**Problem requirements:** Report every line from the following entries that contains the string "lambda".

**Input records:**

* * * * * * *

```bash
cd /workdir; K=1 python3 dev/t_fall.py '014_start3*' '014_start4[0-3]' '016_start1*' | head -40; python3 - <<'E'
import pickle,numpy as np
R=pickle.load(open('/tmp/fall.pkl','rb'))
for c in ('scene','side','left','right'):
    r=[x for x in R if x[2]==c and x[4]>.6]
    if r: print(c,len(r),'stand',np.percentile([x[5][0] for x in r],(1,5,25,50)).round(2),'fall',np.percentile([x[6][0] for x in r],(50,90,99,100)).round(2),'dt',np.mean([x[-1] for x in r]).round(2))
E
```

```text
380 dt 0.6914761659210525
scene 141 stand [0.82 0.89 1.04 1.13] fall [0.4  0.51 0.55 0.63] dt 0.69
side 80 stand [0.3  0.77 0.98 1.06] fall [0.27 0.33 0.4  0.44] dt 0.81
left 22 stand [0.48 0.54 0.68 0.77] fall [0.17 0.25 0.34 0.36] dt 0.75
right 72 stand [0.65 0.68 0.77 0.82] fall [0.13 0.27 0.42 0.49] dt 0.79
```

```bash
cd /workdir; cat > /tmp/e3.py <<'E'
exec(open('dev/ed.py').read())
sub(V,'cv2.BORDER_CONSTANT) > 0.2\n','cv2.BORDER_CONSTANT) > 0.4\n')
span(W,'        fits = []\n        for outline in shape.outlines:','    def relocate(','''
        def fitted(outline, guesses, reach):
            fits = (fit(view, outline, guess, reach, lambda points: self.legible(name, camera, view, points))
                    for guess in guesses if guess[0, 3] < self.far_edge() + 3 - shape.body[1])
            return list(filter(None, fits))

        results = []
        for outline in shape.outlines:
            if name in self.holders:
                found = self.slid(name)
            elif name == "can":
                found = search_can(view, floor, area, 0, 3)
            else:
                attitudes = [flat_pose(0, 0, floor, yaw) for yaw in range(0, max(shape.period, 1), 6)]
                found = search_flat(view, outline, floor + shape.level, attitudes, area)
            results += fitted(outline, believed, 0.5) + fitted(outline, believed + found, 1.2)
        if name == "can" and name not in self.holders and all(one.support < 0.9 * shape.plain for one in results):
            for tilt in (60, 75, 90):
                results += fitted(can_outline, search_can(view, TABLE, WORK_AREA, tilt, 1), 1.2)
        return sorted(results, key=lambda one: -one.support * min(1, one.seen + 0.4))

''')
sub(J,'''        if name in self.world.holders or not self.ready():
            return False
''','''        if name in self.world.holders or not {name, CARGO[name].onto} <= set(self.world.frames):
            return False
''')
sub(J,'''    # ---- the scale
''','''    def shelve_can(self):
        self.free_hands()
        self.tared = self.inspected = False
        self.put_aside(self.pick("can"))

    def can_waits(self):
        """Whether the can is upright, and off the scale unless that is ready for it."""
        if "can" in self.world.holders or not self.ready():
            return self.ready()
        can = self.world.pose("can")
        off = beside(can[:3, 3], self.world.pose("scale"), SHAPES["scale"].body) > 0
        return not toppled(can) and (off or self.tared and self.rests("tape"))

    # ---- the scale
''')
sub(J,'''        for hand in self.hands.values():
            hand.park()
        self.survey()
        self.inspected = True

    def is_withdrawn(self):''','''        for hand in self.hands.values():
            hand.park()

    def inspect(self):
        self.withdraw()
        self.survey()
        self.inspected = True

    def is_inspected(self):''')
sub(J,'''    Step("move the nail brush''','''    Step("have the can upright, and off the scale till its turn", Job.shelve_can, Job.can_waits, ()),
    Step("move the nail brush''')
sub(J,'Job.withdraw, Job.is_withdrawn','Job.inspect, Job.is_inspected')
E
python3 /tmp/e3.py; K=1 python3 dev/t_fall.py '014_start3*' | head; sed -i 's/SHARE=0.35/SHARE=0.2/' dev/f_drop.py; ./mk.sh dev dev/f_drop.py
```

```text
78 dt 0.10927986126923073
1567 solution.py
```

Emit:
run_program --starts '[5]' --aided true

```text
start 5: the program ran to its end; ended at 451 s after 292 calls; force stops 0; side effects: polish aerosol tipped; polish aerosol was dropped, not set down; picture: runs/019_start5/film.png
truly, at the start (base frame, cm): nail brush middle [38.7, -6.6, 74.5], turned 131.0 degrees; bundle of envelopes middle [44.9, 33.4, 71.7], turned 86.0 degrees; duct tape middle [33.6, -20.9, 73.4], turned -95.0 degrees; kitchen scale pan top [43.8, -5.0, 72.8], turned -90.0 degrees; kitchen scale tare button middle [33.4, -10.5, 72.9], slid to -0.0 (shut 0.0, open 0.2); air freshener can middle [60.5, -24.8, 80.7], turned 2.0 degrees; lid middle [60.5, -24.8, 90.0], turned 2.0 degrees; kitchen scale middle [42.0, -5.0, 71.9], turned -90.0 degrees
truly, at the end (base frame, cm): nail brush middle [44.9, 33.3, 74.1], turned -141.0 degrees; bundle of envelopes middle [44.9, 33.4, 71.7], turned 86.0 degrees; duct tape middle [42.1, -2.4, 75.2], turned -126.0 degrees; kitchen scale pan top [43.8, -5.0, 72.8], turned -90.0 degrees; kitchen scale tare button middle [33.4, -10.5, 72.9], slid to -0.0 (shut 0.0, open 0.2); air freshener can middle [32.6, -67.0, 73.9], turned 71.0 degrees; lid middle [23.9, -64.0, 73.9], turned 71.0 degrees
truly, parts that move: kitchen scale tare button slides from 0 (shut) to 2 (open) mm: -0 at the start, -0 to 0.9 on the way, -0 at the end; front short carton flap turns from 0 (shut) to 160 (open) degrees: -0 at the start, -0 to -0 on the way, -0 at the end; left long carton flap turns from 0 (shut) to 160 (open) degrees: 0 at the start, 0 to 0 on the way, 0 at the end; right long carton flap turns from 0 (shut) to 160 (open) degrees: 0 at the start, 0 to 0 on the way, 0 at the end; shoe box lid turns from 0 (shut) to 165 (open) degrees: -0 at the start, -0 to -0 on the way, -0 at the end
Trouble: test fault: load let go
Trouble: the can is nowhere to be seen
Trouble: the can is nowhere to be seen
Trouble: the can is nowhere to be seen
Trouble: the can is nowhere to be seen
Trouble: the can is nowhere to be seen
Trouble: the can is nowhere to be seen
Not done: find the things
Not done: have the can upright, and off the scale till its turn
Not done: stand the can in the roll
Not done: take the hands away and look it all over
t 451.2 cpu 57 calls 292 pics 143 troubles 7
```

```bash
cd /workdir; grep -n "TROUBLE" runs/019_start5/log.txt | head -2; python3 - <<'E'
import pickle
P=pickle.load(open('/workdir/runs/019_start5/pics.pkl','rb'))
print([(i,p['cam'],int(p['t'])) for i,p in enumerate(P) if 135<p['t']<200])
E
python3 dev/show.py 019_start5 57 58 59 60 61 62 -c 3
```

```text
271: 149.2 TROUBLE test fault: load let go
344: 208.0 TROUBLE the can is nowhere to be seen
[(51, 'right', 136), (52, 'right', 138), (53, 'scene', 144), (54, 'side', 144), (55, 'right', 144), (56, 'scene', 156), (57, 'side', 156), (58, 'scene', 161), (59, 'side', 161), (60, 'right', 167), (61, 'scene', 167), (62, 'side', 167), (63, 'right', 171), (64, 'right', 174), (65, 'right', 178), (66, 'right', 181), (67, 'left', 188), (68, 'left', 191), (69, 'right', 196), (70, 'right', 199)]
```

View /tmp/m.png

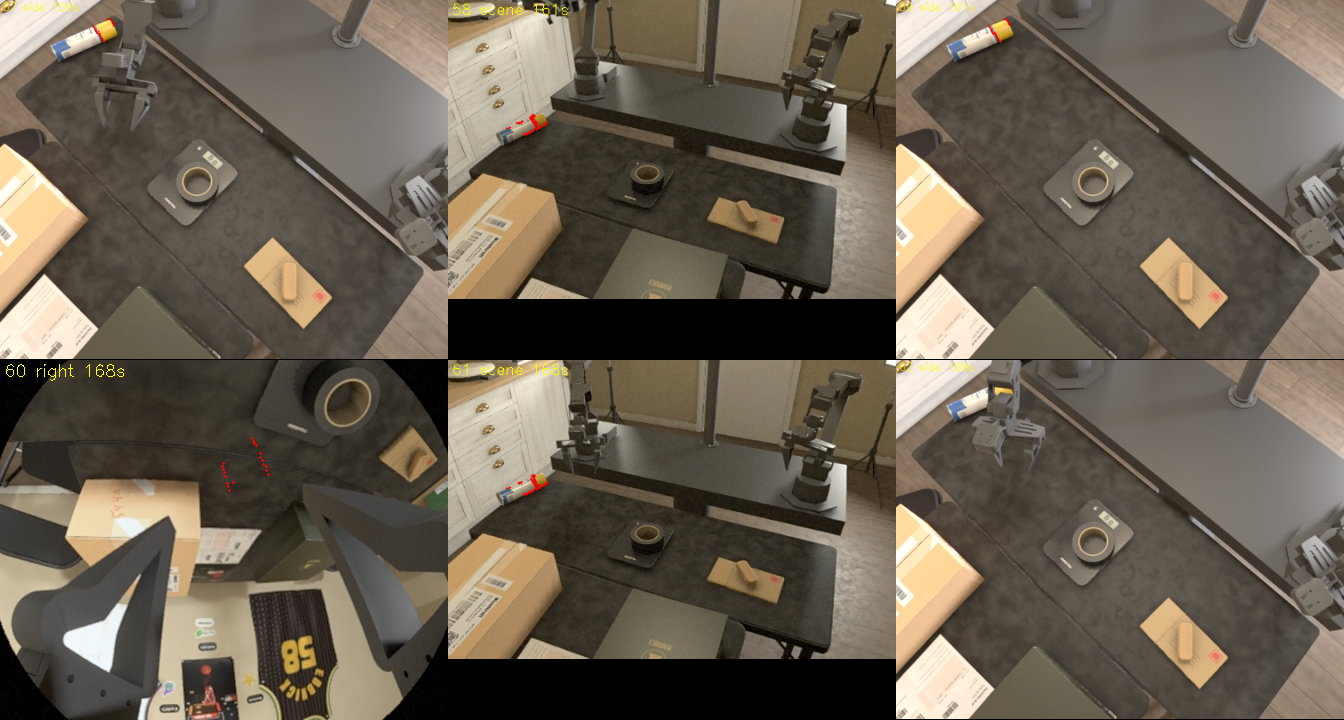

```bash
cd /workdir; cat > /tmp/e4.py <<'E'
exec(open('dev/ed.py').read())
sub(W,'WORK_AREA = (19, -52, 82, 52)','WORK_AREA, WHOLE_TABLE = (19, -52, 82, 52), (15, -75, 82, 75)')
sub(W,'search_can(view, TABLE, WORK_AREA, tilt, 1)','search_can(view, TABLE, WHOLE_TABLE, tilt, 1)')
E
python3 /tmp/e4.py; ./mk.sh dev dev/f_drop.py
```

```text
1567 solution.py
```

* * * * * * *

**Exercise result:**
            fits = (fit(view, outline, guess, reach, lambda points: self.legible(name, camera, view, points))
        return sorted(results, key=lambda one: -one.support * min(1, one.seen + 0.4))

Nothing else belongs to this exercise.